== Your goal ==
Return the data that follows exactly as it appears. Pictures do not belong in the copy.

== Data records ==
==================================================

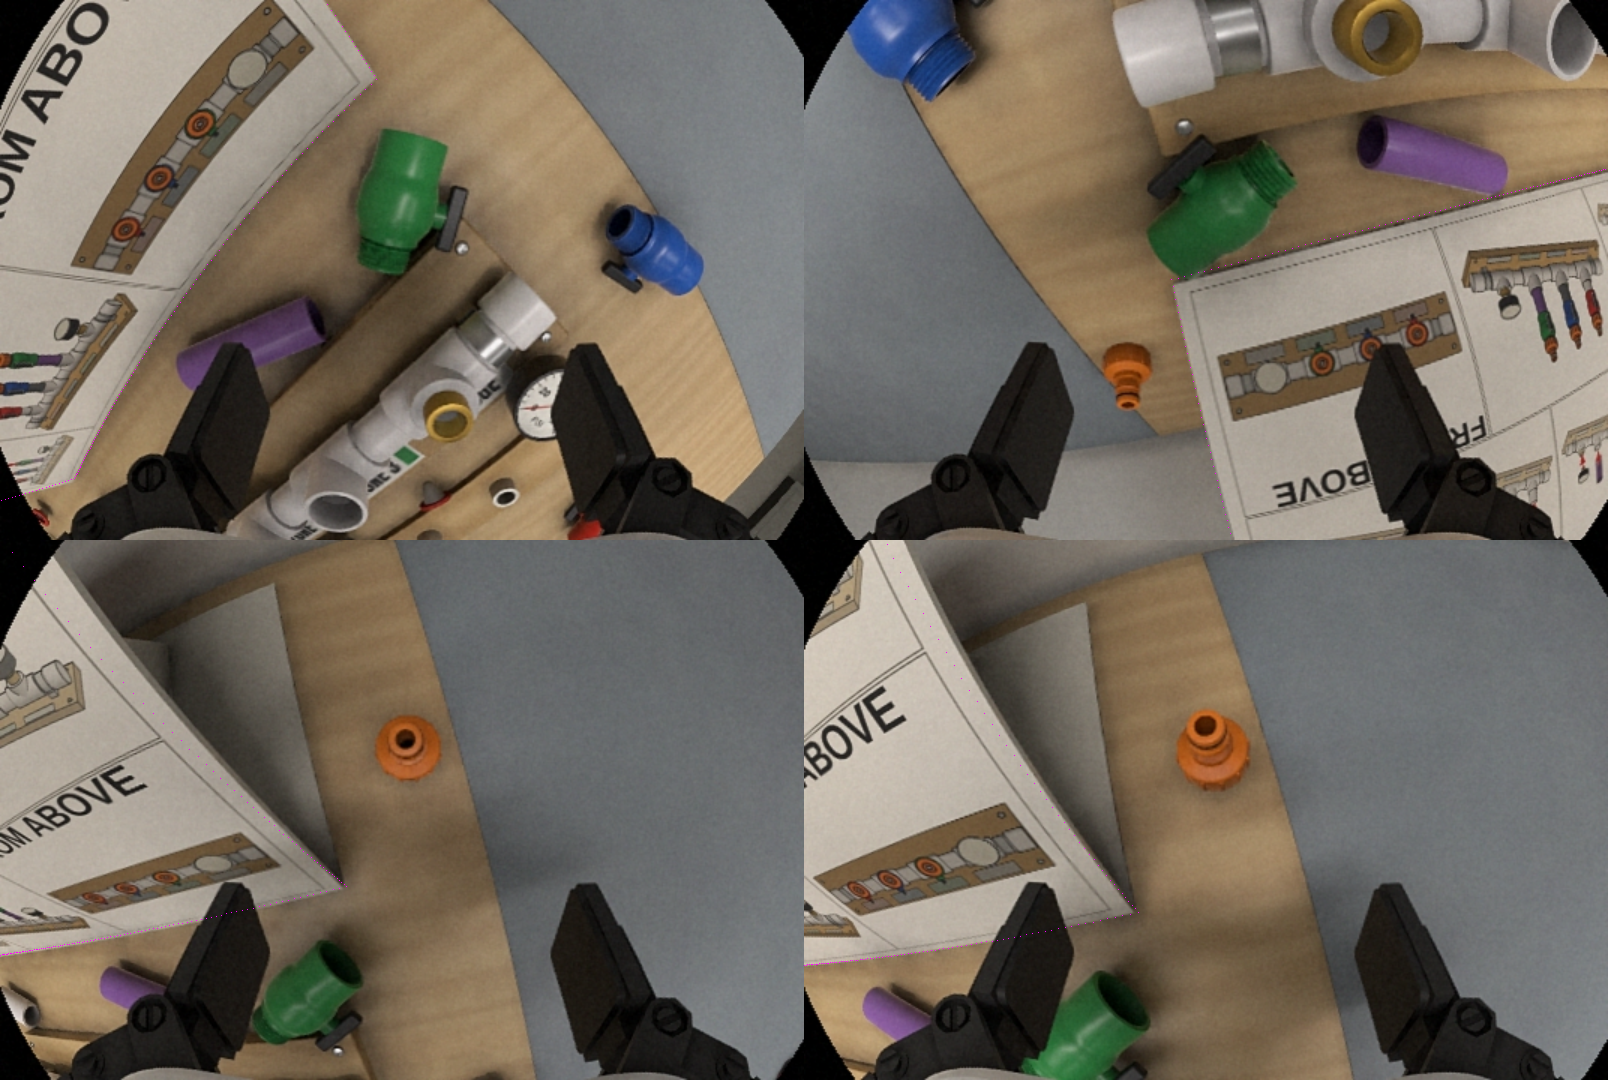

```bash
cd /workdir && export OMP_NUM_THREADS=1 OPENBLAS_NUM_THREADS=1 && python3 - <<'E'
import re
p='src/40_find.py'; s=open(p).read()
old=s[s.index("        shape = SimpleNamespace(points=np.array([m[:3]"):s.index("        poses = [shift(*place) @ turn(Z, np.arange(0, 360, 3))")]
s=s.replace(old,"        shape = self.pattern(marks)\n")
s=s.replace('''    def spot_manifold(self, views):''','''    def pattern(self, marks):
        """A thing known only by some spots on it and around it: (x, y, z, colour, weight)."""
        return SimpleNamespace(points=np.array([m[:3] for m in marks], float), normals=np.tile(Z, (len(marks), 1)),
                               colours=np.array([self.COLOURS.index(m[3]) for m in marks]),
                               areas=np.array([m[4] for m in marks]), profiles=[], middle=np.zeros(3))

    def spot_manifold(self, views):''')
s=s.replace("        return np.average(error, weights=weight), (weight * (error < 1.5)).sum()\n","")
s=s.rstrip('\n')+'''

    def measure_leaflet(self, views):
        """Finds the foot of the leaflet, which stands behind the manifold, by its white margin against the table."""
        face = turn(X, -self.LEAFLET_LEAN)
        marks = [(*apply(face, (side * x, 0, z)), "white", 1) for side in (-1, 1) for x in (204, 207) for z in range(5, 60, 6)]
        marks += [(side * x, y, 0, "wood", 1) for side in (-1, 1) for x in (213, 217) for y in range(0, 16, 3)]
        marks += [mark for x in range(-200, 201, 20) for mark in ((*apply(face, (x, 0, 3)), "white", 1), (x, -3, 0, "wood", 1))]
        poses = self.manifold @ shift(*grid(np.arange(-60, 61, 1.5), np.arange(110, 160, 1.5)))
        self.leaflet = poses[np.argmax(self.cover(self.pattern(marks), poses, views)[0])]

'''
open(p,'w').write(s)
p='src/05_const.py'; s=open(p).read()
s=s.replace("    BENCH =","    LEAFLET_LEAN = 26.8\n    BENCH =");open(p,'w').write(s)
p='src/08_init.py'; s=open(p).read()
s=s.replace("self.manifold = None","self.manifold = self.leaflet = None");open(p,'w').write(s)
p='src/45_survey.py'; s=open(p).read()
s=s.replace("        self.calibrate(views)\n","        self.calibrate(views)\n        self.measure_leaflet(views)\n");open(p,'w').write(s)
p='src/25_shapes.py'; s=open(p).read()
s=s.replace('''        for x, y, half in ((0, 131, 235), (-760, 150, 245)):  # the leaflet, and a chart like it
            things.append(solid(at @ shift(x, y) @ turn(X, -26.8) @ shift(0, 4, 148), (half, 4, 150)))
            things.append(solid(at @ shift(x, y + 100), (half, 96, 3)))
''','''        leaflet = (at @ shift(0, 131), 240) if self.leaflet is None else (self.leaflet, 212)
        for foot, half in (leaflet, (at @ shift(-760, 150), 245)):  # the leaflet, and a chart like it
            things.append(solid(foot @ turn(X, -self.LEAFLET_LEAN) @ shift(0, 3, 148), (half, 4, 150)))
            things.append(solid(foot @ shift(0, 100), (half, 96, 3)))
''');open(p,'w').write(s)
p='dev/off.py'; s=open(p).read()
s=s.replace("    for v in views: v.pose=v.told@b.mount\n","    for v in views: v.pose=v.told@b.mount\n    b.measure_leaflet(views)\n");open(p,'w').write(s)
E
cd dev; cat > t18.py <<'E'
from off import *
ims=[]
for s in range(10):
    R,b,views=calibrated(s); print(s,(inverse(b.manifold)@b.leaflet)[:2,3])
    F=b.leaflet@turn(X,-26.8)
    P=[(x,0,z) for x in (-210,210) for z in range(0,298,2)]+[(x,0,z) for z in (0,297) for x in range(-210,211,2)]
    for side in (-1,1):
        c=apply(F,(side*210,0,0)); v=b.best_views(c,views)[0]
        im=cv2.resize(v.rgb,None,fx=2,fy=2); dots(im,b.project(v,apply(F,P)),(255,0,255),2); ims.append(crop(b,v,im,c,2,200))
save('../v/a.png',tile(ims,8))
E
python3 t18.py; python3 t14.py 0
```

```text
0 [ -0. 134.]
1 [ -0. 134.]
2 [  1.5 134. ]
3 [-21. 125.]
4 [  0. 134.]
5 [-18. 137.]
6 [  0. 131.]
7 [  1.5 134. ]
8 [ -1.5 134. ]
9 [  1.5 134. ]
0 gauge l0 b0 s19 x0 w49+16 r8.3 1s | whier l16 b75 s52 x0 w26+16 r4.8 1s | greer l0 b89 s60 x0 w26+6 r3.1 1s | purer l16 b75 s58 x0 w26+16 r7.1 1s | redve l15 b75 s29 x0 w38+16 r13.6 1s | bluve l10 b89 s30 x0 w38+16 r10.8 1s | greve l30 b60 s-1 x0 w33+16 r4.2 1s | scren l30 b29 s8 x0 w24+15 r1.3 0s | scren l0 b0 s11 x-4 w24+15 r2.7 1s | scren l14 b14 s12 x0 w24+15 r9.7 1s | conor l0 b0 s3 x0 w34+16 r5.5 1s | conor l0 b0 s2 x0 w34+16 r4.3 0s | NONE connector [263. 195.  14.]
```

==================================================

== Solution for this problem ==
```bash
cd /workdir && export OMP_NUM_THREADS=1 OPENBLAS_NUM_THREADS=1 && python3 - <<'E'
import re
p='src/40_find.py'; s=open(p).read()
old=s[s.index("        shape = SimpleNamespace(points=np.array([m[:3]"):s.index("        poses = [shift(*place) @ turn(Z, np.arange(0, 360, 3))")]
s=s.replace(old,"        shape = self.pattern(marks)\n")
s=s.replace('''    def spot_manifold(self, views):''','''    def pattern(self, marks):
        """A thing known only by some spots on it and around it: (x, y, z, colour, weight)."""
        return SimpleNamespace(points=np.array([m[:3] for m in marks], float), normals=np.tile(Z, (len(marks), 1)),
                               colours=np.array([self.COLOURS.index(m[3]) for m in marks]),
                               areas=np.array([m[4] for m in marks]), profiles=[], middle=np.zeros(3))

    def spot_manifold(self, views):''')
s=s.replace("        return np.average(error, weights=weight), (weight * (error < 1.5)).sum()\n","")
s=s.rstrip('\n')+'''

    def measure_leaflet(self, views):
        """Finds the foot of the leaflet, which stands behind the manifold, by its white margin against the table."""
        face = turn(X, -self.LEAFLET_LEAN)
        marks = [(*apply(face, (side * x, 0, z)), "white", 1) for side in (-1, 1) for x in (204, 207) for z in range(5, 60, 6)]
        marks += [(side * x, y, 0, "wood", 1) for side in (-1, 1) for x in (213, 217) for y in range(0, 16, 3)]
        marks += [mark for x in range(-200, 201, 20) for mark in ((*apply(face, (x, 0, 3)), "white", 1), (x, -3, 0, "wood", 1))]
        poses = self.manifold @ shift(*grid(np.arange(-60, 61, 1.5), np.arange(110, 160, 1.5)))
        self.leaflet = poses[np.argmax(self.cover(self.pattern(marks), poses, views)[0])]

'''
open(p,'w').write(s)
p='src/05_const.py'; s=open(p).read()
s=s.replace("    BENCH =","    LEAFLET_LEAN = 26.8\n    BENCH =");open(p,'w').write(s)
p='src/08_init.py'; s=open(p).read()
s=s.replace("self.manifold = None","self.manifold = self.leaflet = None");open(p,'w').write(s)
p='src/45_survey.py'; s=open(p).read()
s=s.replace("        self.calibrate(views)\n","        self.calibrate(views)\n        self.measure_leaflet(views)\n");open(p,'w').write(s)
p='src/25_shapes.py'; s=open(p).read()
s=s.replace('''        for x, y, half in ((0, 131, 235), (-760, 150, 245)):  # the leaflet, and a chart like it
            things.append(solid(at @ shift(x, y) @ turn(X, -26.8) @ shift(0, 4, 148), (half, 4, 150)))
            things.append(solid(at @ shift(x, y + 100), (half, 96, 3)))
''','''        leaflet = (at @ shift(0, 131), 240) if self.leaflet is None else (self.leaflet, 212)
        for foot, half in (leaflet, (at @ shift(-760, 150), 245)):  # the leaflet, and a chart like it
            things.append(solid(foot @ turn(X, -self.LEAFLET_LEAN) @ shift(0, 3, 148), (half, 4, 150)))
            things.append(solid(foot @ shift(0, 100), (half, 96, 3)))
''');open(p,'w').write(s)
p='dev/off.py'; s=open(p).read()
s=s.replace("    for v in views: v.pose=v.told@b.mount\n","    for v in views: v.pose=v.told@b.mount\n    b.measure_leaflet(views)\n");open(p,'w').write(s)
E
cd dev; cat > t18.py <<'E'
from off import *
ims=[]
for s in range(10):
    R,b,views=calibrated(s); print(s,(inverse(b.manifold)@b.leaflet)[:2,3])
    F=b.leaflet@turn(X,-26.8)
    P=[(x,0,z) for x in (-210,210) for z in range(0,298,2)]+[(x,0,z) for z in (0,297) for x in range(-210,211,2)]
    for side in (-1,1):
        c=apply(F,(side*210,0,0)); v=b.best_views(c,views)[0]
        im=cv2.resize(v.rgb,None,fx=2,fy=2); dots(im,b.project(v,apply(F,P)),(255,0,255),2); ims.append(crop(b,v,im,c,2,200))
save('../v/a.png',tile(ims,8))
E
python3 t18.py; python3 t14.py 0
```

```text
0 [ -0. 134.]
1 [ -0. 134.]
2 [  1.5 134. ]
3 [-21. 125.]
4 [  0. 134.]
5 [-18. 137.]
6 [  0. 131.]
7 [  1.5 134. ]
8 [ -1.5 134. ]
9 [  1.5 134. ]
0 gauge l0 b0 s19 x0 w49+16 r8.3 1s | whier l16 b75 s52 x0 w26+16 r4.8 1s | greer l0 b89 s60 x0 w26+6 r3.1 1s | purer l16 b75 s58 x0 w26+16 r7.1 1s | redve l15 b75 s29 x0 w38+16 r13.6 1s | bluve l10 b89 s30 x0 w38+16 r10.8 1s | greve l30 b60 s-1 x0 w33+16 r4.2 1s | scren l30 b29 s8 x0 w24+15 r1.3 0s | scren l0 b0 s11 x-4 w24+15 r2.7 1s | scren l14 b14 s12 x0 w24+15 r9.7 1s | conor l0 b0 s3 x0 w34+16 r5.5 1s | conor l0 b0 s2 x0 w34+16 r4.3 0s | NONE connector [263. 195.  14.]
```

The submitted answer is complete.